Wednesday, March 26, 2014

Reflection

As I reflect over my past three months here I cannot help but feel a wave of emotions. If you had asked me at the start of this crazy journey what I expected, I could easily tell you "I want to make great friends, learn more about myself, and know that I can do it." Looking back on it I have accomplished and learned so much more. However, I did wrongly assume life would kind of just press pause while I lived up this experience. As my wise friend Leah reminded me, life goes on even when you aren't ready for it. Just because I am in a new country doesn't mean bad things won't happen and it definitely doesn't mean the whole time here will be great, because frankly it hasn't been smooth sailing all the time, as much as I wished it would have been. I have to remind myself that without the issues, tears, and sad times, I couldn't grow as a person, learn from my mistakes, and forgive.
However, what I have also learned was to let yourself have the bad times. Everyone is so quick to remind you how much time you have left and to not waste it being upset or stressed...they're wrong. Time can easily ruin this experience, it can prevent you from getting close to people in fear of getting hurt, it can prevent growth, and it can encourage regret. So let yourself be upset, let yourself be stupid and make stupid choices, and let yourself have a day or two of crying because in that moment it may be what you need, not necessarily what you want.
The end of this experience creeps up on you without a lot of warning. I tried so desperately to pretend like it didn't matter and like I was never going to leave but in the end, I leave. I wouldn't have changed anything about this experience for the world. It has made me appreciate home, family and friends. It is so easy to say you want to travel the world but when you are surrounded by people you like and enjoy being with, it makes everything that much more memorable. 

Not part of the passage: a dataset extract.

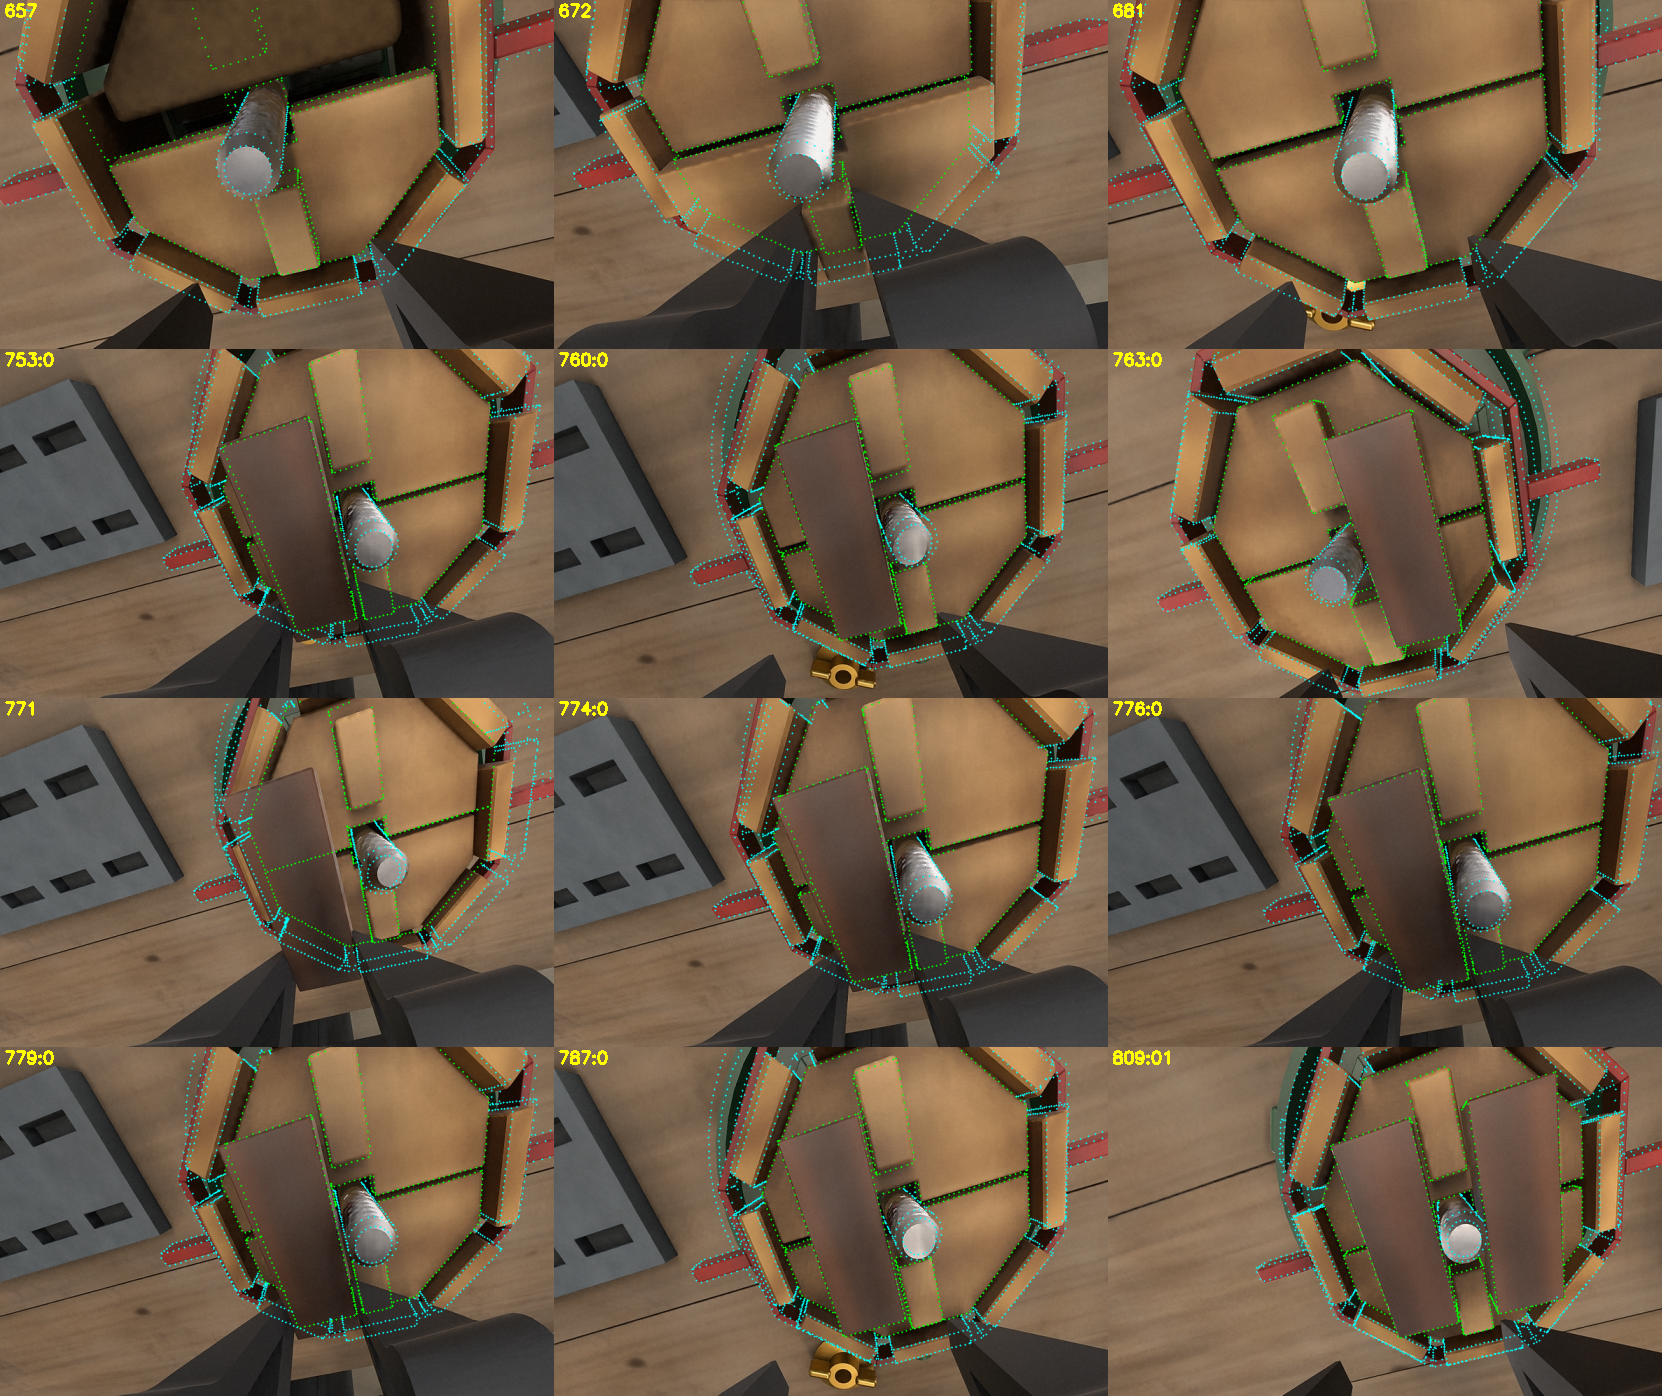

I wish I could just wrap a rope around the United States and pull it over to England to make leaving easier. That way I'm not a sea away and I wouldn't really leave. But I believe everything happens for a reason (cliche...I know) and airplanes exist as well as email. The friendships I have made here won't leave just because I do and that's a constant reminder I have to focus on in order to enjoy these last few weeks here at Edge Hill. 
I have no clue what is waiting for me in the future but I do know I had no clue this would be something I would have the privilege to experience. So I sit here waiting for the future but enjoying the present.